Robotic exosuit could improve athletic performance
Image credit: The Wyss Institute at Harvard University
Harvard University scientists have designed a simple exosuit which acts as a second pair of hip extensor muscles and reduces the metabolic cost of running by more than five per cent. Their work could lead to new wearable technologies for athletes and consumers.
Running is a highly energy-intensive activity. While humans have become effective long-distance runners, researchers at the Harvard Biodesign Lab believed that our performance could be improved with the assistance of technology.

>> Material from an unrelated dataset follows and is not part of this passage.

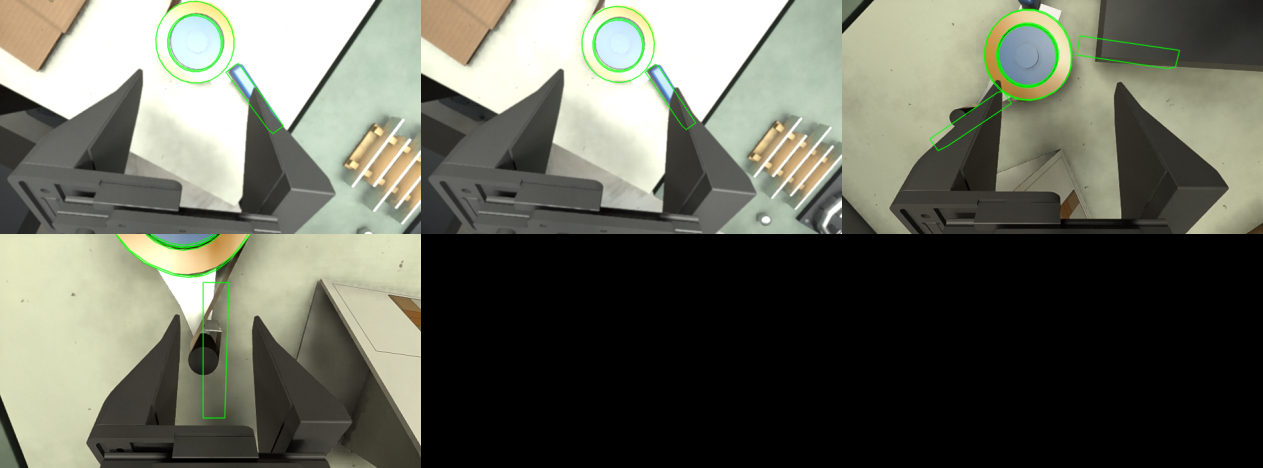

Exosuits and exoskeletons are wearable machines which allow the user to move with superhuman endurance and strength. They are used in rehabilitation to help seriously injured patients walk again and to help emergency workers move safely in dangerous environments. Military exoskeletons could help soldiers march further and faster while carrying heavy loads.
The new Harvard exosuit is a lightweight, tethered, textiles-based design which moves with the body. Flexible wires tethered to an external actuation unit are attached to the back of the thighs and the waist belt.
As the wearer begins to run, the actuation unit pulls on these wires, which apply force to the legs with each stride, essentially acting as a second pair of hip extensor muscles.
The researchers tested two patterns of wire-pulling, or “assistance profiles” to see which would support the wearer more effectively. The first pattern was based on human biology, applying a force at the point of maximum hip extension, while the other was based on simulations of exoskeleton-assisted running, and applied a force later in the stride.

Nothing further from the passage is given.